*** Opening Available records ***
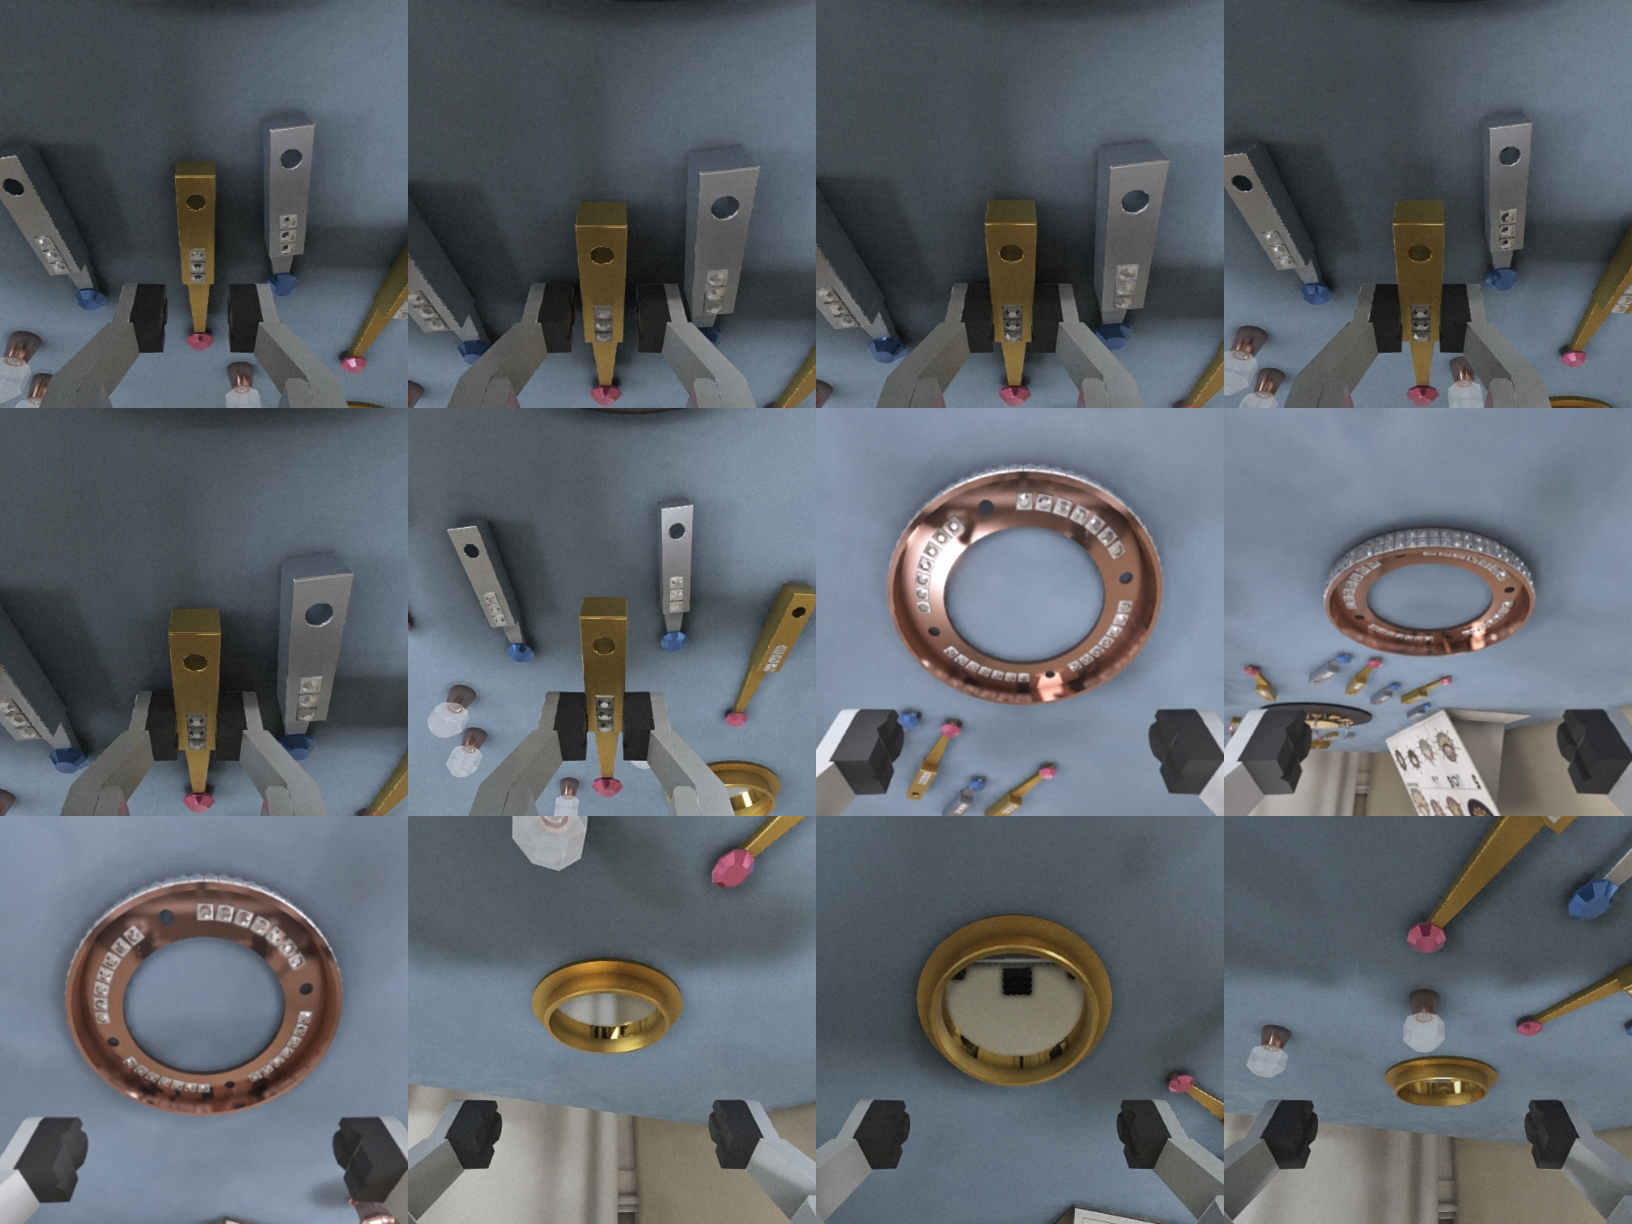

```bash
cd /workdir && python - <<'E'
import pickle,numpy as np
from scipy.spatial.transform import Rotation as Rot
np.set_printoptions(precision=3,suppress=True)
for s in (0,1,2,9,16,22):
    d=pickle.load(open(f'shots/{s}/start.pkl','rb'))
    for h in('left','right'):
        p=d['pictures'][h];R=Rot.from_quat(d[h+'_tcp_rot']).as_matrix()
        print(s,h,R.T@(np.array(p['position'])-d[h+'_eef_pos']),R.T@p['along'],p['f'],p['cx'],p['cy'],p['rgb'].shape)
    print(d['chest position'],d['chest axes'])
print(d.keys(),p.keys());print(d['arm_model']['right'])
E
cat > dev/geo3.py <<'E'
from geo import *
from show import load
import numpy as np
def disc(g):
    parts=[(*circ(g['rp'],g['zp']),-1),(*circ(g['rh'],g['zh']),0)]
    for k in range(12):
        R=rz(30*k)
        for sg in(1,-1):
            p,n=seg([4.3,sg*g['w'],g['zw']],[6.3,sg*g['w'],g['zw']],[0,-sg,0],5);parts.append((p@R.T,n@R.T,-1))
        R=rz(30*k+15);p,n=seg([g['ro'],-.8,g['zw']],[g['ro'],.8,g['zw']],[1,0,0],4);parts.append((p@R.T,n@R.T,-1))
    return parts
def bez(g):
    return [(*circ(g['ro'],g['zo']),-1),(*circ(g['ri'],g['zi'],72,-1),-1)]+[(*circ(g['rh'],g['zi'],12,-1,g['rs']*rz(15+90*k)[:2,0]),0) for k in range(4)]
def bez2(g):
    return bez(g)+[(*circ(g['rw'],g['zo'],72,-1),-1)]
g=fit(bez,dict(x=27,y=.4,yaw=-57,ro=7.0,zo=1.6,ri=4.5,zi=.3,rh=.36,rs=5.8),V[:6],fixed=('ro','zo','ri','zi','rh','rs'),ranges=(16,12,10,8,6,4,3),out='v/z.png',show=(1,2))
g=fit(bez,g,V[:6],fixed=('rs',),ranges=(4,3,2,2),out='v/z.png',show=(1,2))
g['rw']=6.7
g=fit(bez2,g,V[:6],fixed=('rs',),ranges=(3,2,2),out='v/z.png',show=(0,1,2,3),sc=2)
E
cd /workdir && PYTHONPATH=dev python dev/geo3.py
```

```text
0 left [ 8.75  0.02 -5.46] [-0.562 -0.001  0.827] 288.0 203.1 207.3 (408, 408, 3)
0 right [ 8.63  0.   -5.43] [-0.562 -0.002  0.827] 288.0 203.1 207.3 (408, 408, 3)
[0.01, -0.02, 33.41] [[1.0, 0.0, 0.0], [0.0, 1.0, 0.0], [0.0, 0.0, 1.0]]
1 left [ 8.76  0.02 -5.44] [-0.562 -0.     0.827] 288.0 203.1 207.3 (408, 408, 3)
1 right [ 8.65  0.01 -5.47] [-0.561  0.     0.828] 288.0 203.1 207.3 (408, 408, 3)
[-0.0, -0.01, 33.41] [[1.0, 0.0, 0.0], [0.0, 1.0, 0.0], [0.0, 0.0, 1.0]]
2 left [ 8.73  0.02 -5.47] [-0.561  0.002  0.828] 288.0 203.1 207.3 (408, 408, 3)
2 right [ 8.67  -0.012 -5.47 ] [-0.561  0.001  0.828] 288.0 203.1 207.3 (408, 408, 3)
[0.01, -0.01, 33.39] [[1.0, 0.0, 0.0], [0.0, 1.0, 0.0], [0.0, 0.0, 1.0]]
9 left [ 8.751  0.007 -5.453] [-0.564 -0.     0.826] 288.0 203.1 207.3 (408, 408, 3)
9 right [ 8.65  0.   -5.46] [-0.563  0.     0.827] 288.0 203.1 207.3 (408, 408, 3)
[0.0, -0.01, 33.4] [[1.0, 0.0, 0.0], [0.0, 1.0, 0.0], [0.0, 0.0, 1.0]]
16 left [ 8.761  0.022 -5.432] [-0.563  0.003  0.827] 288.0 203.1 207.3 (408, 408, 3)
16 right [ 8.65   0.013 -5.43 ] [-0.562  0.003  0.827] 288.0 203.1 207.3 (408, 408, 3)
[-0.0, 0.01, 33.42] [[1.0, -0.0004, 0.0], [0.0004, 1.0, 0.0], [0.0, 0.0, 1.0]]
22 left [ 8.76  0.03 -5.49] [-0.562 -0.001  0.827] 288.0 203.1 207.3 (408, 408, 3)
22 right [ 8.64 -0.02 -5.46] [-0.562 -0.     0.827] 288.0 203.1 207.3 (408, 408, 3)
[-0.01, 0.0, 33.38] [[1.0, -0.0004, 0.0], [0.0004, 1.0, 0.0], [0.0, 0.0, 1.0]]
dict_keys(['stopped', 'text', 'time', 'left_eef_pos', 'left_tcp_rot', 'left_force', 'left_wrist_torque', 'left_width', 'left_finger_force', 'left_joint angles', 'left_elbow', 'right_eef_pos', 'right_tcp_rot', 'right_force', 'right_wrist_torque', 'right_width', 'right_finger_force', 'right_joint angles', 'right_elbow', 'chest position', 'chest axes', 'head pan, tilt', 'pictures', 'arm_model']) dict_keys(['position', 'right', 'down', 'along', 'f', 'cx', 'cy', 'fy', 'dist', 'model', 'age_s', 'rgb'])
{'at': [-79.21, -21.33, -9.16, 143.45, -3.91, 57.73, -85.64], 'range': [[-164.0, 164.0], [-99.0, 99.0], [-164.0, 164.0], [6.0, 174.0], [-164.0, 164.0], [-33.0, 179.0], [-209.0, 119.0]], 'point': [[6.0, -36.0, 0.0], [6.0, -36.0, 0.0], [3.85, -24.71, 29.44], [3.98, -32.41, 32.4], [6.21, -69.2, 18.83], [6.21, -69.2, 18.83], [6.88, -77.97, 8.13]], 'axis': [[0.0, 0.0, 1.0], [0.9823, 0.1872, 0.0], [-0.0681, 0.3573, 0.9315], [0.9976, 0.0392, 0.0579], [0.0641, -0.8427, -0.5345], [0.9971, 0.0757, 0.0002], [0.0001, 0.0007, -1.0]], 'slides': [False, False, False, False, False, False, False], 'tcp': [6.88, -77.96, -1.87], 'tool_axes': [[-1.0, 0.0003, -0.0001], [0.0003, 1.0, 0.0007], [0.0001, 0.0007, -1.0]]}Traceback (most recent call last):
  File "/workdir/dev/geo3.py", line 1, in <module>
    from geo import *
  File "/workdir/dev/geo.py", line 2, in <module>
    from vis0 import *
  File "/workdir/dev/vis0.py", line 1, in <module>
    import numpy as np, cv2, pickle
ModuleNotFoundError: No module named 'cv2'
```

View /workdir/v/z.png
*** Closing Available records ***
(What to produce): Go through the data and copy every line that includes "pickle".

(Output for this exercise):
import pickle,numpy as np
    d=pickle.load(open(f'shots/{s}/start.pkl','rb'))
    import numpy as np, cv2, pickle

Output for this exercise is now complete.